Complexes were prepared by mixing the HA with saturating amounts of H3v-47 Fab and FI6v Fab at room temperature for 2 h. The complex was purified by size exclusion chromatography using a Superdex 200 10/300 GL column (GE Healthcare) to remove excess Fab. The complex was diluted to 2 ug/ml, applied to freshly glow discharged 400 mesh carbon coated copper grids, and negatively stained with 2% uranyl formate. The complexes were imaged at 52K times magnification on an FEI T12 at 120 kV TEM resulting in a pixel size of 2.05 A/pixel (calibrated using catalase crystal diffraction) with a dose of 24.7 e/Å2. All data were collected using Leginon Multi-Scale Imaging (MSI-raster 3.1) software66. The T12 TEM was equipped with a Teitz F416 4k × 4k CMOS. Images were collected while tilting the stage from 0 to 50 degrees in 5-degree increments to increase sampling of different angular orientations of the particles. DoGpicker67 was used to automatically select particles from 599 raw micrographs that were then binned by two resulting in 4.10 Å /pixel size and placed into 80 × 80 pixel boxes. Particles were aligned with Iterative MRA-MSA and ISAC1 resulting in a final stack of 23,175 raw particles. Class averages from ISAC were used to create a common lines initial model in EMAN268. Model refinement was conducted in EMAN169 resulting in a 25.8 Å resolution reconstruction based on a 0.5 FSC cutoff value.

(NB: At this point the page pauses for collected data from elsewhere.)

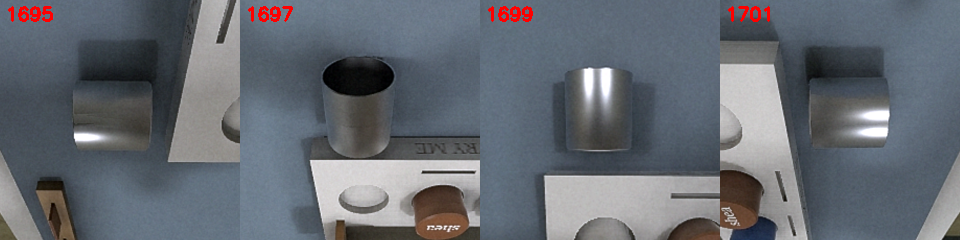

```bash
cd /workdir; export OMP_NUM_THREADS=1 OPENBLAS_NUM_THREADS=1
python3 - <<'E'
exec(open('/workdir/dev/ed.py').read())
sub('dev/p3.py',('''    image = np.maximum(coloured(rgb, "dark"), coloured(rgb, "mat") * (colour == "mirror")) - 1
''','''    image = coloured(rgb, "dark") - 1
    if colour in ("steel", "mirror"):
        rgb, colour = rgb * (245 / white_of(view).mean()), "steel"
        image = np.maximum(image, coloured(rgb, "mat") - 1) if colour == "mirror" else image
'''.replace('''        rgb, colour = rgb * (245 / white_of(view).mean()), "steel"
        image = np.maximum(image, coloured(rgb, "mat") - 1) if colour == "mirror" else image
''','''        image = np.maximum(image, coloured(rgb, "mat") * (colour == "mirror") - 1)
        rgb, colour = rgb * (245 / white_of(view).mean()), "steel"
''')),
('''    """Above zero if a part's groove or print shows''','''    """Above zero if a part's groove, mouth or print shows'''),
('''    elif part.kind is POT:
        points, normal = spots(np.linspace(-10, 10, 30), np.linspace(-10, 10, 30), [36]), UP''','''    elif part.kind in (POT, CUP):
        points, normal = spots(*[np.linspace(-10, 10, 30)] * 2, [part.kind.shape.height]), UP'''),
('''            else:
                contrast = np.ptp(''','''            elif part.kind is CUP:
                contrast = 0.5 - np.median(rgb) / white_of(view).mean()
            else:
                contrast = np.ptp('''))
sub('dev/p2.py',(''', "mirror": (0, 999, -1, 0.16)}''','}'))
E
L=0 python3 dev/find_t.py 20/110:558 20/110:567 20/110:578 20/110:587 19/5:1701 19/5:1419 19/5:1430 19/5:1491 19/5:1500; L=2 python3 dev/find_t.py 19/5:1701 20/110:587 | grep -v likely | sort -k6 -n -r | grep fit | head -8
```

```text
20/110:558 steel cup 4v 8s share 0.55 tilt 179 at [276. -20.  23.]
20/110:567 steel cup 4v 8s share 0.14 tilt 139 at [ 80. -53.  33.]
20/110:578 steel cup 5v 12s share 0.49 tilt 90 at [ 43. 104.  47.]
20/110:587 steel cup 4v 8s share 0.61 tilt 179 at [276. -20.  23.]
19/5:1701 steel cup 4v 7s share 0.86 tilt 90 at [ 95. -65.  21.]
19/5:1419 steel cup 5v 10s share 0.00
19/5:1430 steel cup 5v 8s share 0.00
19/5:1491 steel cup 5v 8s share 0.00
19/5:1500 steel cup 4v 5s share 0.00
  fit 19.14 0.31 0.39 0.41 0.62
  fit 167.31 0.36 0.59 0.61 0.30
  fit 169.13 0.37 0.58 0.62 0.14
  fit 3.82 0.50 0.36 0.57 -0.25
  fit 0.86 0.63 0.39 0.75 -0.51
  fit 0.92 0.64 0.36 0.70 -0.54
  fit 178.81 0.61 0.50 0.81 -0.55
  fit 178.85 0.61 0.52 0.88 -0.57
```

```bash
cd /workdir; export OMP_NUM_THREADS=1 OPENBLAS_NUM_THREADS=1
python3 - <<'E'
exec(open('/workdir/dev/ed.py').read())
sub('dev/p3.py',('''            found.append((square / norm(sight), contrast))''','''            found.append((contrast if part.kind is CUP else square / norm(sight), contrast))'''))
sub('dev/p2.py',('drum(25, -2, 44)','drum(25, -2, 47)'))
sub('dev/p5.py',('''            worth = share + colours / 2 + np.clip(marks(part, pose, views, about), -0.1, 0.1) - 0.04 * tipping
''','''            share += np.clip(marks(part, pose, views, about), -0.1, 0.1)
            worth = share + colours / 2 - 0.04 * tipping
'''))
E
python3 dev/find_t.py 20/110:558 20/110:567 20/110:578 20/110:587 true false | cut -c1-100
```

Sequence analysis of the antibody epitopes

The full-length and non-redundant influenza A HA sequences were downloaded from the Influenza Virus Resource at the National Center for Biotechnology Information (NCBI) database70. At the time of download (December 31, 2015), the dataset includes 4859 human H3 HA sequences. The sequences were aligned using MUSCLE71 with default parameters.

Data availability

Atomic coordinates and structure factors for the crystal structures of H3v-47 Fab, A/Minnesota/11/2010 (H3N2) HA in apo form, the HA in complex with LSTc, and the HA in complex with H3v-47 Fab have been deposited in the Protein Data Bank with the accession codes 5XRQ, 5XRT, 5XRS, and 5W42, respectively. The authors declare that all other data supporting the findings of this study are available within the article and its Supplementary Information files, or are available from the authors upon request.